2020 ESA Annual Meeting (August 3 - 6)

PS 20 Abstract - A comparison of the environmental responses of canopy SIF and GPP in a subalpine conifer forest in Colorado, USA

Julia Yang1, Troy Magney2, Andrew D. Richardson3, Christian Frankenberg4, Sean P. Burns5, Jochen Stutz6, Bijan Seyednasrollah7, Peter D. Blanken8, Katja Grossmann9 and David Bowling1, (1)School of Biological Sciences, University of Utah, Salt Lake City, UT, (2)Department of Plant Sciences, University of California, Davis, Davis, CA, (3)Center for Ecosystem Science and Society; School of informatics, Computing and Cyber Systems, Northern Arizona University, AZ, (4)Jet Propulsion Laboratory, California Institute of Technology, Pasadena, CA, (5)Department of Ecology and Evolutionary Biology, University of Colorado and NCAR, Boulder, CO, (6)Department of Atmospheric and Oceanic Sciences, University of California, Los Angeles, Los Angeles, CA, (7)School of Informatics, Computing, and Cyber Systems, Northern Arizona University, Flagstaff, AZ, (8)Department of Geography and Environmental Studies, University of Colorado, Boulder, Boulder, CO, (9)Institute of Environmental Physics, University of Heidelberg, Heidelberg, Germany
Background/Question/Methods:

Remotely sensed solar-induced chlorophyll fluorescence (SIF) is linked to the functional status of leaves and may provide novel information on the broad scale dynamics of photosynthesis compared with traditional reflectance-based methods.
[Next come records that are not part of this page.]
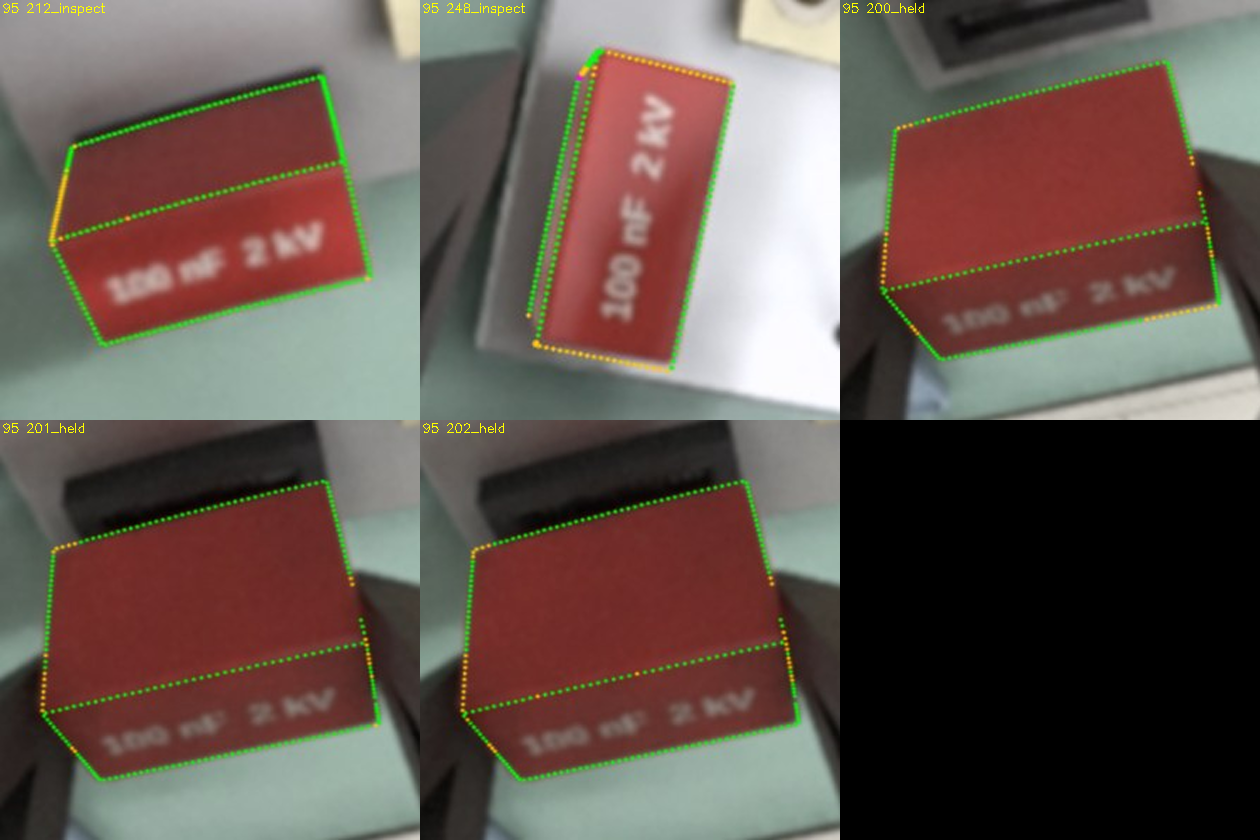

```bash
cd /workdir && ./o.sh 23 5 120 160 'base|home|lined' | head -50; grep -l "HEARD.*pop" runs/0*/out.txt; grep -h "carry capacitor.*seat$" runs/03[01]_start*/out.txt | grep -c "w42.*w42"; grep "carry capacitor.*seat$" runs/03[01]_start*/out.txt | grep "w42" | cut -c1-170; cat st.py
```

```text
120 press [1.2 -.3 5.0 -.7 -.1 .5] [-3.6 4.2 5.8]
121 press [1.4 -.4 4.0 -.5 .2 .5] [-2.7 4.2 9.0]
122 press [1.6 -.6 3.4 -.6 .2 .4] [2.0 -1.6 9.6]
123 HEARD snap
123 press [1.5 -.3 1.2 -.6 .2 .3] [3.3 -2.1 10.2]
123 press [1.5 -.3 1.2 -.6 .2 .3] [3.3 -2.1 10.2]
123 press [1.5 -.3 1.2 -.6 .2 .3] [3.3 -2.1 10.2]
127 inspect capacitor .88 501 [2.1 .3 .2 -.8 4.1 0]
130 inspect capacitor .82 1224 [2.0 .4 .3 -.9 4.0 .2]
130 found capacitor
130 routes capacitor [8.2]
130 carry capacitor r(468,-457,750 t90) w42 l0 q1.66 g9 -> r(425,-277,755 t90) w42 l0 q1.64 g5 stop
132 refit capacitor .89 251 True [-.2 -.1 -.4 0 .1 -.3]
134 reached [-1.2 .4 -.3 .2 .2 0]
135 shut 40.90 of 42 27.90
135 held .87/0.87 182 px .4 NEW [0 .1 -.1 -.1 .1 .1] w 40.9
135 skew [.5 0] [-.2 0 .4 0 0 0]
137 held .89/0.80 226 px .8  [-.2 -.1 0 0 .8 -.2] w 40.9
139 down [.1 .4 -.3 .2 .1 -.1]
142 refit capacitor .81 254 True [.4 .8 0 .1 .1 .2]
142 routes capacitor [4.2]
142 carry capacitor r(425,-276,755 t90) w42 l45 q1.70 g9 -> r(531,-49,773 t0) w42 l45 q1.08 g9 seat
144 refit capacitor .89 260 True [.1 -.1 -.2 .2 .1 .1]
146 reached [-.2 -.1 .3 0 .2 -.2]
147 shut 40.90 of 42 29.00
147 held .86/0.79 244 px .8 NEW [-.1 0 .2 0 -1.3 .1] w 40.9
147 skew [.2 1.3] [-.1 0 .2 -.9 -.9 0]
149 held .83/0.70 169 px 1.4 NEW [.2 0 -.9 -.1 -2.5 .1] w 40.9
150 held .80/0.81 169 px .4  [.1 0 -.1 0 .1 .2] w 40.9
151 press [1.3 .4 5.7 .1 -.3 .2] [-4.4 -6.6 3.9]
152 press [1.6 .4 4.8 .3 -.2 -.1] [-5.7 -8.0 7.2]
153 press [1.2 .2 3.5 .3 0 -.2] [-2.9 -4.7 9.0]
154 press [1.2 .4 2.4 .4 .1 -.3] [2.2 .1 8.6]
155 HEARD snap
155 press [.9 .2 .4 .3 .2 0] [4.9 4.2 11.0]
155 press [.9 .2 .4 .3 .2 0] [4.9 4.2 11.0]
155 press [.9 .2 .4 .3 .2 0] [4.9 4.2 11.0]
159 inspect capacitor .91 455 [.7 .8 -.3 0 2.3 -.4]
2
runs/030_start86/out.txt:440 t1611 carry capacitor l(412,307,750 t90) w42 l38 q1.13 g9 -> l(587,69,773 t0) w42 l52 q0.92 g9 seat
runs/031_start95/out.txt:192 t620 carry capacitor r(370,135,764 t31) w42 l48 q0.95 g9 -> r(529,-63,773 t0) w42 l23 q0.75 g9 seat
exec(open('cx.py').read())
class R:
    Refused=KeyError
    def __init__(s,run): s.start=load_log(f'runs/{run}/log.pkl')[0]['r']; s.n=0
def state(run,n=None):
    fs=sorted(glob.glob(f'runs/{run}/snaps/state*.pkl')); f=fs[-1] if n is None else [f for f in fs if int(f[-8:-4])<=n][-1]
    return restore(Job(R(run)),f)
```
This is especially true in evergreen ecosystems which exhibit seasonally changing light use efficiency while maintaining chlorophyll content all year. Although SIF has the potential to transform our ability to study the terrestrial carbon cycle, a lack of physiological understanding of fluorescence emission under natural conditions remains a barrier to realizing the full potential of SIF. Numerous studies have shown a linear relationship between remotely sensed SIF and carbon uptake across ecosystems, however non-linearities emerge at finer scales, and the underlying mechanistic link between SIF and photosynthesis is complicated by the physiology of plant response to environmental conditions. In this study we combined three years of eddy covariance flux data with high spatio-temporal resolution canopy SIF observations from a tower-mounted PhotoSpec scanning spectrometer system in a subalpine conifer forest in Colorado (Niwot Ridge AmeriFlux core site). We compared the light response of gross primary productivity (GPP) with that of SIF to assess differences between the quantum yields of SIF and photosynthetic carbon assimilation at the canopy scale.

Results/Conclusions:

Our results show that the environmental cues that dictate the onset of SIF differ from those for GPP. SIF exhibited a light response weeks prior to the onset of eddy covariance estimated GPP. This result suggests that photosystems become activated in spring ahead of when the eddy covariance method is able to detect photosynthetic production following winter dormancy. In contrast, the light response of SIF closely matched that of GPP during both the growing season and fall senescence, supporting the use of SIF as a remotely sensed proxy for photosynthetic carbon uptake during much of the year. That SIF and GPP were out of phase in spring represents a challenge for the use of SIF as a phenological predictor of start of growing season in evergreen coniferous forests.